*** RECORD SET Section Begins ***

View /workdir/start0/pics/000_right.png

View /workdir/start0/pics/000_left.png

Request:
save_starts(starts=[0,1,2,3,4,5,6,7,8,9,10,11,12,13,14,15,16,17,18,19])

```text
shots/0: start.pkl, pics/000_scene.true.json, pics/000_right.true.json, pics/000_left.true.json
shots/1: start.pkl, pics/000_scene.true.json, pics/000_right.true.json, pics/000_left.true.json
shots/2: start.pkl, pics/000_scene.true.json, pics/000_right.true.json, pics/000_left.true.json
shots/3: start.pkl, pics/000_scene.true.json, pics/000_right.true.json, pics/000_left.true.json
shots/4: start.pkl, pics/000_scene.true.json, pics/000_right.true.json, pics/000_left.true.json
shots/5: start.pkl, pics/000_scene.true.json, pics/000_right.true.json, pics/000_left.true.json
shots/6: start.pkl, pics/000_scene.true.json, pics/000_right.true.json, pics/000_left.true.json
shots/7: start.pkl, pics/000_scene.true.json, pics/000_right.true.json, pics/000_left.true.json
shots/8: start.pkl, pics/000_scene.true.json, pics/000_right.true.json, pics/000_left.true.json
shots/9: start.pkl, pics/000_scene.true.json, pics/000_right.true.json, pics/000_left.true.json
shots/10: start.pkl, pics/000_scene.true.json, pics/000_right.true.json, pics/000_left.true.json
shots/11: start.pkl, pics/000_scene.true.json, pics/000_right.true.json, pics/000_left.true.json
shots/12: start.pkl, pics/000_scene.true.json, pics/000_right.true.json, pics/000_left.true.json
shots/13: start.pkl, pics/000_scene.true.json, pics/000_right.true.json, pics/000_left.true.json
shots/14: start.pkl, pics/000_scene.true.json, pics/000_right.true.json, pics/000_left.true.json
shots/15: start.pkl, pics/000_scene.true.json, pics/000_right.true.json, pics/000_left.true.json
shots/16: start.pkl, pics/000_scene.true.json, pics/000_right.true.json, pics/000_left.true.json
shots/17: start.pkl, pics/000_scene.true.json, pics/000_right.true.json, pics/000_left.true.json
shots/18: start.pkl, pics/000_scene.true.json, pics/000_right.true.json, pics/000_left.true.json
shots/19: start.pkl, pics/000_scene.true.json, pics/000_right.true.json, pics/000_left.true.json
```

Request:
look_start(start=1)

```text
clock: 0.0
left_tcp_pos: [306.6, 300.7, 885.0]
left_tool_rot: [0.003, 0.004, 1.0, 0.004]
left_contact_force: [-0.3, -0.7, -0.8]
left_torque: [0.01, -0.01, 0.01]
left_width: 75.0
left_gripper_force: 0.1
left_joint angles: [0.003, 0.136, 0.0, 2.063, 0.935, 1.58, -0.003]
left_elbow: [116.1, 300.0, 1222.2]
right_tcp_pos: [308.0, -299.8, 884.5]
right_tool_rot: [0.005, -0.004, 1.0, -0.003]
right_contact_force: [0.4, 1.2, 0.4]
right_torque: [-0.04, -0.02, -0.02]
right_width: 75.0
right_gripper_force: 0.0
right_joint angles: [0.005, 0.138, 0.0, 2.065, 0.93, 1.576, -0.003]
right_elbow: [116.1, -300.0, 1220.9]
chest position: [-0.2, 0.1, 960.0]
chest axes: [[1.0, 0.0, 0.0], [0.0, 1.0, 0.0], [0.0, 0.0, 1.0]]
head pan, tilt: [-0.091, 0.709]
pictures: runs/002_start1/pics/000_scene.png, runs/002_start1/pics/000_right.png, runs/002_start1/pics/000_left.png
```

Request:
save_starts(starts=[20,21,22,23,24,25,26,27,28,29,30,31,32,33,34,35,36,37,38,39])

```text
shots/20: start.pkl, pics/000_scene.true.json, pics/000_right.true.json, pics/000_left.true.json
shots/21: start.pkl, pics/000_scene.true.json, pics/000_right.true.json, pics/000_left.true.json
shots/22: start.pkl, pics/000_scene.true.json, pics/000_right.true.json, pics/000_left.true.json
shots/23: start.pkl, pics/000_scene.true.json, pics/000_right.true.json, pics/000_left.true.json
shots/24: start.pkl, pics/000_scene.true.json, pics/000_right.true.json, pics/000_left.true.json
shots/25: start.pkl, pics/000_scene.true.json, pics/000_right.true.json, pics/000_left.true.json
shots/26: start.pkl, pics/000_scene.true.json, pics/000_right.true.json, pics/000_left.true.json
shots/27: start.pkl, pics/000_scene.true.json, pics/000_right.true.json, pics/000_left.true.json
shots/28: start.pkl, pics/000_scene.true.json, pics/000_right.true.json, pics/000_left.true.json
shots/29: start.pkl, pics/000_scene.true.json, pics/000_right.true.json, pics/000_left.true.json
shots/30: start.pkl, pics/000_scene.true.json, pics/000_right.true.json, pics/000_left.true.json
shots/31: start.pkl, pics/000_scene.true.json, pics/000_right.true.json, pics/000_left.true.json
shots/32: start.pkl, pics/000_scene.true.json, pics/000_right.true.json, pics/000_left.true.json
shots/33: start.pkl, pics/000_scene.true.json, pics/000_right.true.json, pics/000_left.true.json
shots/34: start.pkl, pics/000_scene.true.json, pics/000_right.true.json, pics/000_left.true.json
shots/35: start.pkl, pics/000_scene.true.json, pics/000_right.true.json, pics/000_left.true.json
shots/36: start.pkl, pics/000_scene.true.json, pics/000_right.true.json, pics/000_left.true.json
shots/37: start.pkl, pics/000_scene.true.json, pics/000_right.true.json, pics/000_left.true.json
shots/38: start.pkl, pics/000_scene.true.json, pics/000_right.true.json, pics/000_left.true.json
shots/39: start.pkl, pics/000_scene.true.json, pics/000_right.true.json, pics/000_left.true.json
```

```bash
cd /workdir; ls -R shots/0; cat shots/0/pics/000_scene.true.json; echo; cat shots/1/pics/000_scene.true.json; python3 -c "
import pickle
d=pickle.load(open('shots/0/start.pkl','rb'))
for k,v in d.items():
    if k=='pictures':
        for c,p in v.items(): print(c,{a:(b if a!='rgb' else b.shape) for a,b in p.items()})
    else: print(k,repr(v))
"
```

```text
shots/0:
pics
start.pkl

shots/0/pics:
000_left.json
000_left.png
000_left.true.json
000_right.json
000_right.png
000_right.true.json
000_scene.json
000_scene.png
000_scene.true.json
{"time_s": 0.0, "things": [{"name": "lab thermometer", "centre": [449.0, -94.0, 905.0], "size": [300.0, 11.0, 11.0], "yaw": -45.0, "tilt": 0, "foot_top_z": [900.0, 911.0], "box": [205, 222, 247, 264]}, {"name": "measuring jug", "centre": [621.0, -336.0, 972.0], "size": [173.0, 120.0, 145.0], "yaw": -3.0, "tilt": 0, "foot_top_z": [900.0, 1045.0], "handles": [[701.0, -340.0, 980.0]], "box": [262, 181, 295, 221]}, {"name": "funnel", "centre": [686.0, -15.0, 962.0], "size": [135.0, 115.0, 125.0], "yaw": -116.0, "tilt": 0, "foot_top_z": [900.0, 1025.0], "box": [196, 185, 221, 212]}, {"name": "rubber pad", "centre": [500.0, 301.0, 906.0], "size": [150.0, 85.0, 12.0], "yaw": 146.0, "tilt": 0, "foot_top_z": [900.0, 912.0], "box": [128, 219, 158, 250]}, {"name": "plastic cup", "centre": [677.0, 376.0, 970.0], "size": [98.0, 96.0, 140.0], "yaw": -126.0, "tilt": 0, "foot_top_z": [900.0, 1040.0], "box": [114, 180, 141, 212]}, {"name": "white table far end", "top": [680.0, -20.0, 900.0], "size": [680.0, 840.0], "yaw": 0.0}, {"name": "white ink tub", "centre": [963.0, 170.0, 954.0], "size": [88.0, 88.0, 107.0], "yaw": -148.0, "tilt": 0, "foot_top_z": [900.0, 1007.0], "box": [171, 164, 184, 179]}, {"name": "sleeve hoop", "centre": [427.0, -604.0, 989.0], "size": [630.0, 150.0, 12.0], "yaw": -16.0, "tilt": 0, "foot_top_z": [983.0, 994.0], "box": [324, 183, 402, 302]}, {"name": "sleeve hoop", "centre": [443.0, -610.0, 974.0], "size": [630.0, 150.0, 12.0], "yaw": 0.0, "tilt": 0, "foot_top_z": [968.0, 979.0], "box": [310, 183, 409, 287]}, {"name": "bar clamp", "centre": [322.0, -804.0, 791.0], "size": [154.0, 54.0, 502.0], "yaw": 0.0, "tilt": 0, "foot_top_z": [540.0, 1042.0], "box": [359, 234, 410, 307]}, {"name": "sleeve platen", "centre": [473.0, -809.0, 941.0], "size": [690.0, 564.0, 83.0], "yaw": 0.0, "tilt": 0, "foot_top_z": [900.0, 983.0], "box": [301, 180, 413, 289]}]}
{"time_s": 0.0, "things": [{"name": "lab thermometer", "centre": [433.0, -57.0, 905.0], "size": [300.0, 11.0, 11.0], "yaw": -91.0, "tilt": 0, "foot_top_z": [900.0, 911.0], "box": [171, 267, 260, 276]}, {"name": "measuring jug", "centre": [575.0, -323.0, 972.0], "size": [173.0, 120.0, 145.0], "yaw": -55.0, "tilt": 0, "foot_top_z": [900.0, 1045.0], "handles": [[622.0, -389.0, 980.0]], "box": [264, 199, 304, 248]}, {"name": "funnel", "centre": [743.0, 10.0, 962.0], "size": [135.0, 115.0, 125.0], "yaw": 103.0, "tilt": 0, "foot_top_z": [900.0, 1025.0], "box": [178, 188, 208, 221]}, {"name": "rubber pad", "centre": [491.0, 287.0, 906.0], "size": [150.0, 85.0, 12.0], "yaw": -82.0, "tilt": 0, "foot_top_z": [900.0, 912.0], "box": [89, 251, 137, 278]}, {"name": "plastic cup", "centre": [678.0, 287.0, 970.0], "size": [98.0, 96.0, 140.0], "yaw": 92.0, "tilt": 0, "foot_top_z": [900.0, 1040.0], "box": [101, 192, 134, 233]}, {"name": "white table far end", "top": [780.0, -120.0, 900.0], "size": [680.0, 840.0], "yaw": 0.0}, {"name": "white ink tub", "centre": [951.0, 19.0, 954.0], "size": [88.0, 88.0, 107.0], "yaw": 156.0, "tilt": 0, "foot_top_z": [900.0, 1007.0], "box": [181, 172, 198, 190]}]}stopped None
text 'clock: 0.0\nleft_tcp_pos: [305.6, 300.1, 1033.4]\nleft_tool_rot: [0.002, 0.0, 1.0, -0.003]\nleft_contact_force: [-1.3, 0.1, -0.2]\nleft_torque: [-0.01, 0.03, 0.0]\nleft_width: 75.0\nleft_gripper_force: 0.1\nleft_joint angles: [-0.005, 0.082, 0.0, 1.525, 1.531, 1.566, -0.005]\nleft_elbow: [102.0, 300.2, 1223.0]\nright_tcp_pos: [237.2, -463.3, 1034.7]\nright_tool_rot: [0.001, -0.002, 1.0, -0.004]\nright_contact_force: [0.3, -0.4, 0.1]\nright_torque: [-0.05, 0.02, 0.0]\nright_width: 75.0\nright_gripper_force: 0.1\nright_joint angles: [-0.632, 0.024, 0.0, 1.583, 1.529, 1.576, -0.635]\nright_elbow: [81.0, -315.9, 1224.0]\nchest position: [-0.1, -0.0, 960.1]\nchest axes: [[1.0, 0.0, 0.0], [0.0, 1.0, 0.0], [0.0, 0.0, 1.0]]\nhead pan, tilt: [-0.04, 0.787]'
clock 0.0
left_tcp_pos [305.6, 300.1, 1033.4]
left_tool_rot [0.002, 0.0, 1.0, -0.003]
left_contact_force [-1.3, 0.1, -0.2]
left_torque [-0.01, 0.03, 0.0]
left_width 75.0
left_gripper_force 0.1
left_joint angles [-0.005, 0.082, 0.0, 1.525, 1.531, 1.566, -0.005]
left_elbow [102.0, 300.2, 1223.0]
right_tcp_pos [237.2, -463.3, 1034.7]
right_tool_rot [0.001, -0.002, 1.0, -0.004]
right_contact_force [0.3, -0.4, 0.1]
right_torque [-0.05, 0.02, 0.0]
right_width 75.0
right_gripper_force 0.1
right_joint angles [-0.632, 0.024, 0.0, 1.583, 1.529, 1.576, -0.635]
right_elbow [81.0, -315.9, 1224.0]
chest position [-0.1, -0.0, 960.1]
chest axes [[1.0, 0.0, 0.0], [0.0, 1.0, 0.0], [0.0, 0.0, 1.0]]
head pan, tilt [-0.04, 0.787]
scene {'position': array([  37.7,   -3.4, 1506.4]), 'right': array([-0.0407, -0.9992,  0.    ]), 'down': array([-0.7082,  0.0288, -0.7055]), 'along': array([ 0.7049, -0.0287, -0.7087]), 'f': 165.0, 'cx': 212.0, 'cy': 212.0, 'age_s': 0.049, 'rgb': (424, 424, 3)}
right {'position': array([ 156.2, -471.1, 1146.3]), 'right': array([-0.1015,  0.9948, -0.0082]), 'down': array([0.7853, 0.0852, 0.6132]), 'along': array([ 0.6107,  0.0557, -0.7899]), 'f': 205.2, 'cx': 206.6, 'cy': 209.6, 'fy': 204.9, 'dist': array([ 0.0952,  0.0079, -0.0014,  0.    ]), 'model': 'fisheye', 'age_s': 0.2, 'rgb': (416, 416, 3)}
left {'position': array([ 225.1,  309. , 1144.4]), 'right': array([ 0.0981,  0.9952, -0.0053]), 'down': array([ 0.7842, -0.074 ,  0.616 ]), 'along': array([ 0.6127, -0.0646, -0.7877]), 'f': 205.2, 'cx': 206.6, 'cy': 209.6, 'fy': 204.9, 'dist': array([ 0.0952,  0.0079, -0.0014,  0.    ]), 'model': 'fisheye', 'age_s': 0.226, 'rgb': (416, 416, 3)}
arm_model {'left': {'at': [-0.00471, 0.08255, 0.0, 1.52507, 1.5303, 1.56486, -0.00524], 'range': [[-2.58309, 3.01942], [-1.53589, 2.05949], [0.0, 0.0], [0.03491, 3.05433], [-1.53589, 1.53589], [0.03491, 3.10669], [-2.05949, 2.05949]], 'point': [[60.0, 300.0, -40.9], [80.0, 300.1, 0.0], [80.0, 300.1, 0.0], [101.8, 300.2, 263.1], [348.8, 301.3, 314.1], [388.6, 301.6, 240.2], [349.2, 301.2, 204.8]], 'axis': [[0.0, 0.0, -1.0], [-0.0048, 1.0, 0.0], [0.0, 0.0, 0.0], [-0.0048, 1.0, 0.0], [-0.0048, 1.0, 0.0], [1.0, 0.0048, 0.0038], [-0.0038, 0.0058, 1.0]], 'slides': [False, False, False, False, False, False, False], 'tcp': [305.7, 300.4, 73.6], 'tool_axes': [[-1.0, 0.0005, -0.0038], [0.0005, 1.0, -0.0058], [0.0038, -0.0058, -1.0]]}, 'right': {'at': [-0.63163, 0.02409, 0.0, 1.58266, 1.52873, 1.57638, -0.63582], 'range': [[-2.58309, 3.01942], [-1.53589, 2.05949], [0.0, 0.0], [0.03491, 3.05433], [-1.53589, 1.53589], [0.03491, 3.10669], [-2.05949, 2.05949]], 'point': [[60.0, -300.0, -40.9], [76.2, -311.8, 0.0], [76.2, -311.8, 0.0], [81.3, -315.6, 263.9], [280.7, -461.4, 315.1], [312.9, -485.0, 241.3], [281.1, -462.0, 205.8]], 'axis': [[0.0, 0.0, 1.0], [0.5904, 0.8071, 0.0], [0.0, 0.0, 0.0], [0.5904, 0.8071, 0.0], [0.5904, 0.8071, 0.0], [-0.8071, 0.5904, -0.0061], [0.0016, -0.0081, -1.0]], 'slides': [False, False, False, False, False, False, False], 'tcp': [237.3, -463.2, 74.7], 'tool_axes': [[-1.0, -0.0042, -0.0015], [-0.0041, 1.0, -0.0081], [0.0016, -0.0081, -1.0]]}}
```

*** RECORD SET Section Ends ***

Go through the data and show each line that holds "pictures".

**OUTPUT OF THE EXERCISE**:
pictures: runs/002_start1/pics/000_scene.png, runs/002_start1/pics/000_right.png, runs/002_start1/pics/000_left.png
    if k=='pictures':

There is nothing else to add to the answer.